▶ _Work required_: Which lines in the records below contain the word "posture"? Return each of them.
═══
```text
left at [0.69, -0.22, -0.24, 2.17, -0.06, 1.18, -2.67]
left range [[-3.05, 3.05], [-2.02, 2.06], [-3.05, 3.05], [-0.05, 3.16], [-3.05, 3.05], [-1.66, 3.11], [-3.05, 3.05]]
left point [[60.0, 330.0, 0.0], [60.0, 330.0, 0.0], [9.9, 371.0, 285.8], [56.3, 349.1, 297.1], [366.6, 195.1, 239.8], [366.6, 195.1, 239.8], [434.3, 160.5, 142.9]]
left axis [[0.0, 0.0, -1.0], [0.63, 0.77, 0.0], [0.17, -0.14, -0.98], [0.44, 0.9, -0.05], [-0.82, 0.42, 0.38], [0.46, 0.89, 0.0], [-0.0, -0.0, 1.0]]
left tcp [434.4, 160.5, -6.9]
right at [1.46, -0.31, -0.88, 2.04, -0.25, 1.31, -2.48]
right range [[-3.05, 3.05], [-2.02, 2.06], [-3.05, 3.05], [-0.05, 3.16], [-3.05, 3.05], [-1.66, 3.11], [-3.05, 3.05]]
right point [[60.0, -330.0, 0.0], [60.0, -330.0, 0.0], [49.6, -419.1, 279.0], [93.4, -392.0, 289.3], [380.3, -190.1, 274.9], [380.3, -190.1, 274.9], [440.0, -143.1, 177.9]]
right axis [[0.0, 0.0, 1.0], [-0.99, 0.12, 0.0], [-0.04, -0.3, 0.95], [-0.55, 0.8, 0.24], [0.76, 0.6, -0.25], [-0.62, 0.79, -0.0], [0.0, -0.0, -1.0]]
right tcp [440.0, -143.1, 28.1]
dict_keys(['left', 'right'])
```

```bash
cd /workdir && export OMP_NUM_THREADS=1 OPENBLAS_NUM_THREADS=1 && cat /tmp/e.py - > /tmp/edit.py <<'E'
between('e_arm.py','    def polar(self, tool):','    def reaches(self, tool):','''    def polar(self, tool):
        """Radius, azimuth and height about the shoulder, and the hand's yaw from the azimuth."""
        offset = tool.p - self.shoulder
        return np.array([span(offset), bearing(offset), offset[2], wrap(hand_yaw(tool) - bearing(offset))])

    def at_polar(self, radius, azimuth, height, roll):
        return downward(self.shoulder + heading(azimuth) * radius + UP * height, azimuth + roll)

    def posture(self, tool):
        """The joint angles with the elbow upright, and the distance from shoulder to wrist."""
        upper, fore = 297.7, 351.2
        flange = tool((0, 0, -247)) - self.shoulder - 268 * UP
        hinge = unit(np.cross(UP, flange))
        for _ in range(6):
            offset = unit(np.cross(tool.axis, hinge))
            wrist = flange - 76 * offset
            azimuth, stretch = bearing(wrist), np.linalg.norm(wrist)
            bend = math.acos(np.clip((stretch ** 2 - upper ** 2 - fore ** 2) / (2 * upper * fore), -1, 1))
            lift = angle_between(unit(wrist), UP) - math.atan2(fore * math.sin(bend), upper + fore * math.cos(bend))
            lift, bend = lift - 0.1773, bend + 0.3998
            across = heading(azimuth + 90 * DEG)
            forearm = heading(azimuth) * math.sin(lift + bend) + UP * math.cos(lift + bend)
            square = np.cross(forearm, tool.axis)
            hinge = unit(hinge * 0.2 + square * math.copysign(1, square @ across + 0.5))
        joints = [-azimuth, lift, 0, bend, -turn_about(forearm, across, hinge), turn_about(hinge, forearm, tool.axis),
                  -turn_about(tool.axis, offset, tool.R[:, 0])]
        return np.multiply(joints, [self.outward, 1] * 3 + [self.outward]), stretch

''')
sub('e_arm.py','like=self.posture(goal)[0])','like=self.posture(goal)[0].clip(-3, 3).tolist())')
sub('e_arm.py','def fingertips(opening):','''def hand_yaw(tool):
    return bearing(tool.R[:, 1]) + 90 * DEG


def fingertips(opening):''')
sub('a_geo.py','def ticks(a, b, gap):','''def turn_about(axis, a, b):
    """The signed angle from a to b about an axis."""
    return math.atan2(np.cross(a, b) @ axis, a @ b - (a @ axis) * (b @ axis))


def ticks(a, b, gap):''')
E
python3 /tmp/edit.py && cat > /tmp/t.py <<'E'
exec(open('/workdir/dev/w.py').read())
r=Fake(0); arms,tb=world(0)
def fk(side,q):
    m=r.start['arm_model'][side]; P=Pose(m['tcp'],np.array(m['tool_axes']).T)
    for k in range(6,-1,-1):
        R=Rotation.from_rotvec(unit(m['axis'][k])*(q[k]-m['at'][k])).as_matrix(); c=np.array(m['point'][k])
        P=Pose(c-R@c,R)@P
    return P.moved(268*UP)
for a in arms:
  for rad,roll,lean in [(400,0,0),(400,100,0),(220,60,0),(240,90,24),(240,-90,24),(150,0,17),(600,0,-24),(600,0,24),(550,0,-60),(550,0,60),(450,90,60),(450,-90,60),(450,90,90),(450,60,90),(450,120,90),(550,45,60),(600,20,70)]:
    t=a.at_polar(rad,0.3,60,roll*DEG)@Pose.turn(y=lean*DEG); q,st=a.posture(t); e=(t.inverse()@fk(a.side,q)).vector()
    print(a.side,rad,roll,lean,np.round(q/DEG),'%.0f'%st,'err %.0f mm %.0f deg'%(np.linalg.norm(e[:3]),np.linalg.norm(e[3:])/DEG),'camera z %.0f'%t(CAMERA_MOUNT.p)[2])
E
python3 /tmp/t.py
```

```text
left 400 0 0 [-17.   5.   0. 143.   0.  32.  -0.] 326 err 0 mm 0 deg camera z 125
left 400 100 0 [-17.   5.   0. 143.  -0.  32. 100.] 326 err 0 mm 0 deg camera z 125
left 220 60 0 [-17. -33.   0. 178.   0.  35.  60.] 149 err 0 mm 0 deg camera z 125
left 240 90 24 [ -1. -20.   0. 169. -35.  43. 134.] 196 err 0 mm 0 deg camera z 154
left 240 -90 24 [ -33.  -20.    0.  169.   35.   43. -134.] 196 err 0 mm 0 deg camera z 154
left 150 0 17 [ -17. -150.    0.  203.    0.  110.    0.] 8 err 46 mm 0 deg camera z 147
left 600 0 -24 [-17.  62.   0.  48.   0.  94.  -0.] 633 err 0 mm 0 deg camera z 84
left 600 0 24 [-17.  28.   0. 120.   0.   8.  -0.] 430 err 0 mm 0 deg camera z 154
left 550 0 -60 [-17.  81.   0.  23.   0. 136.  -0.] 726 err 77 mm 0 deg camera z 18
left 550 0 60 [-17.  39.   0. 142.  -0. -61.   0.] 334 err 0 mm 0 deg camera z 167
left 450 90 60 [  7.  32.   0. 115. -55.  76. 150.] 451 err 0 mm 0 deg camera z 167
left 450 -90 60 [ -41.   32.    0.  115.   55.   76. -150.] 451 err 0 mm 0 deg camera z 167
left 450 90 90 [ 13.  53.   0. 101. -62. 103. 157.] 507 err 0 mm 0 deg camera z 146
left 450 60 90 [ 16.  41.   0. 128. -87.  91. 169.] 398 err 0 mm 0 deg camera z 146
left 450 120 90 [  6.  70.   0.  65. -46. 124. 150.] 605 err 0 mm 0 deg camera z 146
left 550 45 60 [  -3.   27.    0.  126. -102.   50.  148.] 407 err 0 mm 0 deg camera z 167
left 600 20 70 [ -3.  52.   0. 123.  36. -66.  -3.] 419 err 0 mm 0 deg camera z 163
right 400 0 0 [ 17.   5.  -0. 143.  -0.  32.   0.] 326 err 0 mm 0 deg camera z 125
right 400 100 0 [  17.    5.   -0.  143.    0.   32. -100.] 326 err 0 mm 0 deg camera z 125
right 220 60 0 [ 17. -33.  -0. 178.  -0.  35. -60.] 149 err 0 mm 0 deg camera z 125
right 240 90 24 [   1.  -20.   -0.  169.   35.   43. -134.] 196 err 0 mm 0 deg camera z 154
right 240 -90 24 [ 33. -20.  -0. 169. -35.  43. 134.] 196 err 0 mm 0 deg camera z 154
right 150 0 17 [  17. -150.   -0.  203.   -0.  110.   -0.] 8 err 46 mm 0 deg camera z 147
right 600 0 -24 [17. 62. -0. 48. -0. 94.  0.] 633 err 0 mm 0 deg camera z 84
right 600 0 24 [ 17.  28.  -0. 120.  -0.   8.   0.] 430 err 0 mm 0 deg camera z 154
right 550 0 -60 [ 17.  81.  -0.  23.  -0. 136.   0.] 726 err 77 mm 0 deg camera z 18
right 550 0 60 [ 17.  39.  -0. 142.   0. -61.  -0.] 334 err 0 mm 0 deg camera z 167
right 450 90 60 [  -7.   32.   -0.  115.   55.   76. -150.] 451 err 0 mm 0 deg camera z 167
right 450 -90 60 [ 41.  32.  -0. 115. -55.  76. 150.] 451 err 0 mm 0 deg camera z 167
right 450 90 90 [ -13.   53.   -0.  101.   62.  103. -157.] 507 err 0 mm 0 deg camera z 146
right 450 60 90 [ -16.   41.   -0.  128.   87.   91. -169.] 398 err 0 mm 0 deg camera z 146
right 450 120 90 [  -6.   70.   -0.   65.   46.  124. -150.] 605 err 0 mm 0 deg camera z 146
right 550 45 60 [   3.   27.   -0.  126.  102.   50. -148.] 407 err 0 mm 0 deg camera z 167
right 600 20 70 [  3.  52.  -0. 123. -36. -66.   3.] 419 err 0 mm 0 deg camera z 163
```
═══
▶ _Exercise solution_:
    def posture(self, tool):
sub('e_arm.py','like=self.posture(goal)[0])','like=self.posture(goal)[0].clip(-3, 3).tolist())')
    t=a.at_polar(rad,0.3,60,roll*DEG)@Pose.turn(y=lean*DEG); q,st=a.posture(t); e=(t.inverse()@fk(a.side,q)).vector()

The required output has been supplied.